RMS Franconia (1923–1956)


De RMS Franconia was een oceanliner die werd geëxploiteerd door de Cunard Line van 1922 tot 1956. Ze was de tweede van de drie schepen genaamd Franconia die de Cunard Line bedienden, de andere waren RMS Franconia gebouwd in 1910 en de derde Franconia in 1963.

Ze werd te water gelaten op 21 oktober 1922 op de John Brown & Co-scheepswerf in Clydebank, Schotland. Haar eerste reis was in juni 1923 tussen Liverpool en New York; zij was in de zomermaanden tot aan de Tweede Wereldoorlog op deze route werkzaam. In de winter werd ze gebruikt op wereldcruises.

Op 26 december 1926 liep Franconia aan de grond bij San Juan, Puerto Rico en werd drie dagen later gelicht.

Ze had een aanvaring in de haven van Shanghai in april 1929 met een Italiaanse kanonneerboot en een Japanse stoomboot.

In september 1939 werd ze gevorderd als troepentransportschip na ombouw in Liverpool. Ze had een aanvaring voor de kust van Malta met een Frans troepenschip genaamd de Marietta Pacha en werd naar Malta geëscorteerd door de gewapende koopvaardijkruiser Alcantara, maar werd op tijd gerepareerd om deel te nemen aan de Noorse campagne. Op 16 juni 1940, terwijl ze op weg was naar St Nazaire als onderdeel van Operatie Aerial (de evacuatie van de Tweede Britse Expeditiemacht uit Frankrijk), werd ze beschadigd door bijna-ongevallen door Duitse bommen en werd ze terug naar Liverpool geëscorteerd voor reparaties.

Later in de oorlog nam ze troepen mee naar India en nam deel aan landingen op Madagaskar, Noord-Afrika, Italië en de Azoren. In 1945 werd ze gebruikt als hoofdkwartierschip voor Winston Churchill en de Britse delegatie op de conferentie van Jalta.

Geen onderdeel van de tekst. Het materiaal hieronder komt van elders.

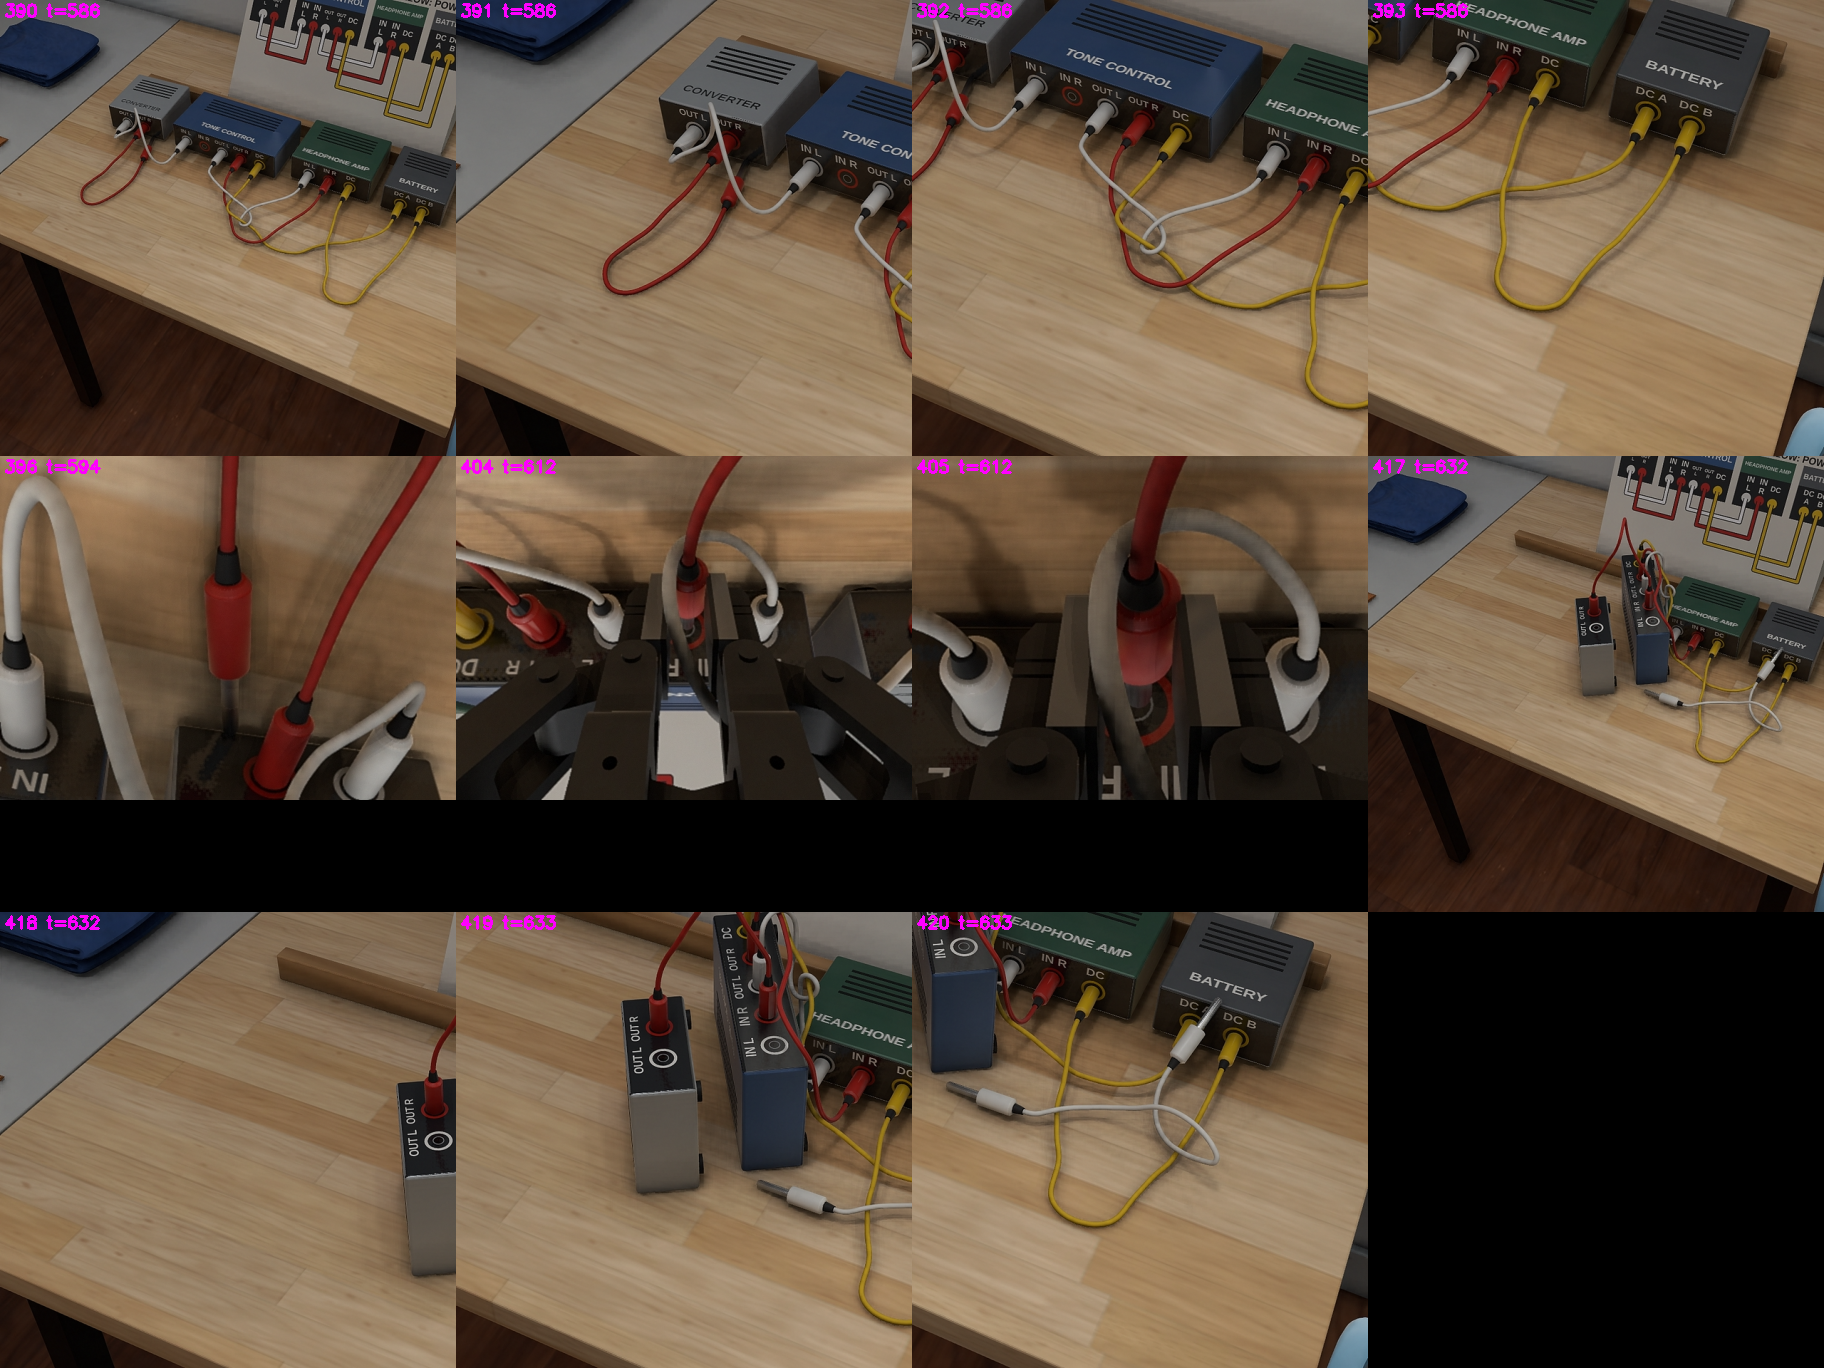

Aan het einde van de oorlog in Europa maakte Franken verschillende reizen over de Atlantische Oceaan met terugkerende Amerikaanse troepen en vluchtelingen. Na VJ Day werd ze ingezet bij het repatriëren van Britse troepen, waaronder bevrijde krijgsgevangenen, uit India. Tijdens haar regeringsdienst had ze 319.784 mijl (514.642 km) afgelegd en 189.239 militairen vervoerd.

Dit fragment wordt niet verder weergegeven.